『HELLO EP』以来となる2021年第一弾楽曲は「映画ドラえもん のび太の宇宙小戦争2021」主題歌として書き下ろした“Universe”。時代を超えてワクワクするポップなソウル感を今のバンドのセンスと音像でアップデートし、歌詞面でも一人で内面に向き合わざるを得ない時代にあって心から力の湧く内容に仕上がっている。

Official髭男dism 『Universe』 ポニーキャニオン(2021)


実はかなり早い段階でオファーを受けていたという今回のタイアップ。そのテーマに対して藤原聡(ヴォーカル、ピアノ)は自ずと自身と対峙することになったと言う。

「自分とドラえもんっていうキャラクターや関係性を考えた時に、当たり前に日常にあるぐらい親しんだものではあって。ドラえもんの主題歌をやることが自然と自分にとってはこの曲で歌ってる、〈昔も今も答えの出ない自分らしさとか、人生ってなんだ?〉みたいな、大きなテーマについて考え続けていたっていうことを思い返すきっかけになったんです。それが歌詞や音の雰囲気に関してもすごく大きなことだったような気がします」(藤原)

昔も今も自己評価が苦手だと、映画の公式サイトにもこの曲の歌詞の発端になるであろうコメントを寄せている。

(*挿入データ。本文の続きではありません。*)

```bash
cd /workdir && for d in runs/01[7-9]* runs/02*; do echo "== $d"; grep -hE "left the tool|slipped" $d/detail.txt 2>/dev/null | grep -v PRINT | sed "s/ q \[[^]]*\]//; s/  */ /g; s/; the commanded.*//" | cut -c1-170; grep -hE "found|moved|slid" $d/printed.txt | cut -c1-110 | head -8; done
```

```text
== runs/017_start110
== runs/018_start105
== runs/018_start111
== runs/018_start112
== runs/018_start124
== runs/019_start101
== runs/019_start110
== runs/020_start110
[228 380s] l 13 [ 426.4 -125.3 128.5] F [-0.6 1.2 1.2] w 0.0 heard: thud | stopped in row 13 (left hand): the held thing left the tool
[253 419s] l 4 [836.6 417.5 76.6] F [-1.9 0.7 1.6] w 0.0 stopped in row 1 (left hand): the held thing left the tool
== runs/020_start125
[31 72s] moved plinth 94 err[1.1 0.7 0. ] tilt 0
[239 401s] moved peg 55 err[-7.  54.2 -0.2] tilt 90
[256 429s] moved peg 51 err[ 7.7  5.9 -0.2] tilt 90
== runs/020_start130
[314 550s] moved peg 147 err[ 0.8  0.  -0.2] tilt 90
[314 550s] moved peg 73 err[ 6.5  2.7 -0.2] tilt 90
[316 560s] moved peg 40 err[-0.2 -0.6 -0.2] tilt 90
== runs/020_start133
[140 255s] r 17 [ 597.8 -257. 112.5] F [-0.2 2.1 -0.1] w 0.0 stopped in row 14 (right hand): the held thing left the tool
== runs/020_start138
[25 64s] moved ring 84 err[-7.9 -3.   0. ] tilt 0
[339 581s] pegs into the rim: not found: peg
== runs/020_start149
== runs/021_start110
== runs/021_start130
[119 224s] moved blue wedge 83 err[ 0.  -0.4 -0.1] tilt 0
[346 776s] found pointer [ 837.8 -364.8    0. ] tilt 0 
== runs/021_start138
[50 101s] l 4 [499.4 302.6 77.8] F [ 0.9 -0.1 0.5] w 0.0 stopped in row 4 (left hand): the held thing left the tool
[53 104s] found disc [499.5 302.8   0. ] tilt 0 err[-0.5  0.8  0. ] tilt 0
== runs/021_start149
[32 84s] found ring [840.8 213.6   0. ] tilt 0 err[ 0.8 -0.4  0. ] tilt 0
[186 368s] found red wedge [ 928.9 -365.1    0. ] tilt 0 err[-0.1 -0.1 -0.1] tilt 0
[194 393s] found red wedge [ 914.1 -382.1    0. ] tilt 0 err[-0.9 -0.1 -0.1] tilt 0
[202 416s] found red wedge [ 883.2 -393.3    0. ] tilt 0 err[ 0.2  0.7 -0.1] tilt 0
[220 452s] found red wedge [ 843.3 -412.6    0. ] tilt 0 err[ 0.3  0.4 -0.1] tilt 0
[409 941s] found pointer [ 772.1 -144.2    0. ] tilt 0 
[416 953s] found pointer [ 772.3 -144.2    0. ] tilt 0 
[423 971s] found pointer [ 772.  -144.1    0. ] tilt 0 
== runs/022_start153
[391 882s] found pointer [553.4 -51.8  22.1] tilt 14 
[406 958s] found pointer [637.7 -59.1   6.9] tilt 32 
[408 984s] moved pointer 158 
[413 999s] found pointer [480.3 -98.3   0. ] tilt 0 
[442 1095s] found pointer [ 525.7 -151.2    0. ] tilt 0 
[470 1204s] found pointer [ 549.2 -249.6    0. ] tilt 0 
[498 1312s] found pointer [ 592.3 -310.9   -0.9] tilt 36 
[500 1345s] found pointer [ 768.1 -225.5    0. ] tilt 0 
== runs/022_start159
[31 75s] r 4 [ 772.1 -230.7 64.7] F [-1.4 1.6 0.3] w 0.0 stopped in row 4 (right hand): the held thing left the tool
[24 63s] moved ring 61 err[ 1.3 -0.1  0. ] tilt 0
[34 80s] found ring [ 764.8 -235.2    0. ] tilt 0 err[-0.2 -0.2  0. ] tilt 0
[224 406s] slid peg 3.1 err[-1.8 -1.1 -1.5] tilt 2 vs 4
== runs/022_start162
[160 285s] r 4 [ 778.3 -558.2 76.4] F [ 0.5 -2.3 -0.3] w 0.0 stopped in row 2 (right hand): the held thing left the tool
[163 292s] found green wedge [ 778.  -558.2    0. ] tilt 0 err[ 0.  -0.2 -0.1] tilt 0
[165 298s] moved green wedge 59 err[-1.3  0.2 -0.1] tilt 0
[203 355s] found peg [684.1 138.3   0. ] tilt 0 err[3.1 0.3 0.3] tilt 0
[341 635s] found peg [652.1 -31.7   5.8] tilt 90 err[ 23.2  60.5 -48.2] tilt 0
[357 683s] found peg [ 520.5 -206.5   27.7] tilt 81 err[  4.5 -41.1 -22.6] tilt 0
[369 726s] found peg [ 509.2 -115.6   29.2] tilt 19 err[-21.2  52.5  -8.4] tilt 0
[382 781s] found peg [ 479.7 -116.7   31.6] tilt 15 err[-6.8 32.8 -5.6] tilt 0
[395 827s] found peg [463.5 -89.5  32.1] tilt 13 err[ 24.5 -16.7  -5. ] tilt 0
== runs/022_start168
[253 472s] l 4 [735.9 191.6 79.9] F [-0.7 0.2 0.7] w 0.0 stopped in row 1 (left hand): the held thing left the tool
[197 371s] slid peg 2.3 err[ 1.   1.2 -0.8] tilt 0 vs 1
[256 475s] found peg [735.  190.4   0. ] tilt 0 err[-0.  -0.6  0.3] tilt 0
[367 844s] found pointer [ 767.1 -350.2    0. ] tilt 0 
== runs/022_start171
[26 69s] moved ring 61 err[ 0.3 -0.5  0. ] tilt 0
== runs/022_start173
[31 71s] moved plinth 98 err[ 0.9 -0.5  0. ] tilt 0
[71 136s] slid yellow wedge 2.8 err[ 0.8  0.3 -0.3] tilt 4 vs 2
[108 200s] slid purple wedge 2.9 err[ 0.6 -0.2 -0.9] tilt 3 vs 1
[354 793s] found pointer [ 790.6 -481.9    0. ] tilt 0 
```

「トライ&エラーを繰り返していくっていうことが生きてく上では大事で。そういう意味ではいい自分もダメな自分も、どっちかよくわからん自分も受け入れながら暮らしていくっていう、自分の人生の中でも一個、肩の力を抜けるようなメッセージが生まれたのかなって思ってて。ただ、メッセージはメッセージで大事なんだけど、この曲は韻がすごい大事だったので、そことの親和性がしっかり取れてるっていうのも作り手として嬉しいところではあります」(藤原)

完成した歌詞はサビの〈笑って泣いて 答えを知って〉など、ポップな押韻が新鮮で耳に残る。

「僕は歌詞を文章で捉えてないタイプというか、割と聴き心地優先で聴いてることの方が多い気がする。ただ、さとっちゃん(藤原)がメッセージを作りたいという立場に立ったから、バランスをとるために聴き心地の感触を見落とさないようにという風には考えたかもしれないですね」(小笹大輔/ギター)

メッセージをより音楽として伝えるために浮かび上がった音像のテーマは〈温かみ〉。

「今回は、ブラック・ミュージックと十把一絡げに言うのもあれなんですけど、少し温かさというのが欲しかったというところから始まっていって、徐々に芋づる式に求めてる音が固まって行く感じでしたね。そのつながりの中で、ピアノの音がちょっとクセあるって言ったら言い方悪いですけど、この曲に合うピアノの音は今自分たちが取れうる選択肢の中にはちょっとないなと思って。で、新たにピアノを買いに行きました」(藤原)

イメージする音を探してコンソール・ピアノを2台購入!(一台は同曲のMVでも見られる白いピアノ)

「レンジ狭くてもいいので、ちょっとだけ頑固な音でいて欲しかったなと思ってて。そこの魅力をどうしたらしっかり伝えられるだろうかという話はエンジニアさんやみんなと話しながら作って行きました。ちなみに鍵盤に爪が当たる音も入ってるんですよ」(藤原)

「ドラムに関しては〈スモーキーなのがいいね〉って話してたんですけど、古いっていう感じでもなくて。温かみやオープンさはあるんだけど締まってるというか、そういうことを意識して音作りはしたような感じはします」(松浦匡希/ドラムス)

「ベースは一言で言うとヴォルフペック(Vulfpeck)のジョー・ダードに憧れた楢﨑少年が、その憧れをぶつける場を見つけたぞみたいな感じでしたね(笑)。デモとヴォルフペックを両方聴きながら、〈こういう感覚、どうやって出したらいいのかな〉ってやってました」(楢﨑誠/ベース、サックス)

「ギターはみんなの間を縫う接着剤みたいなことをやった感じがしていて、こういうギターが一番楽しいかもしれないです」(小笹)

「曲によってはギターが主役だ、行けー!ってアレンジをするときももちろんあるけど、この楽曲は主権を誰かが持ってないっていうことが核だと思ってて。管も含めて全員のパートが一個の楽曲の主権を作ってる感じっていうのがこの曲のサウンド面の魅力なんじゃないかな。あったかい質感とかもみんなの持ち寄ったあったかさが一個ずつ合わさってそうなってるのかなと思いますね」(藤原)

音楽の普遍的なパワーとヒゲダン・チームならではの実験性が新たな代表曲を生み出したと言えそうだ。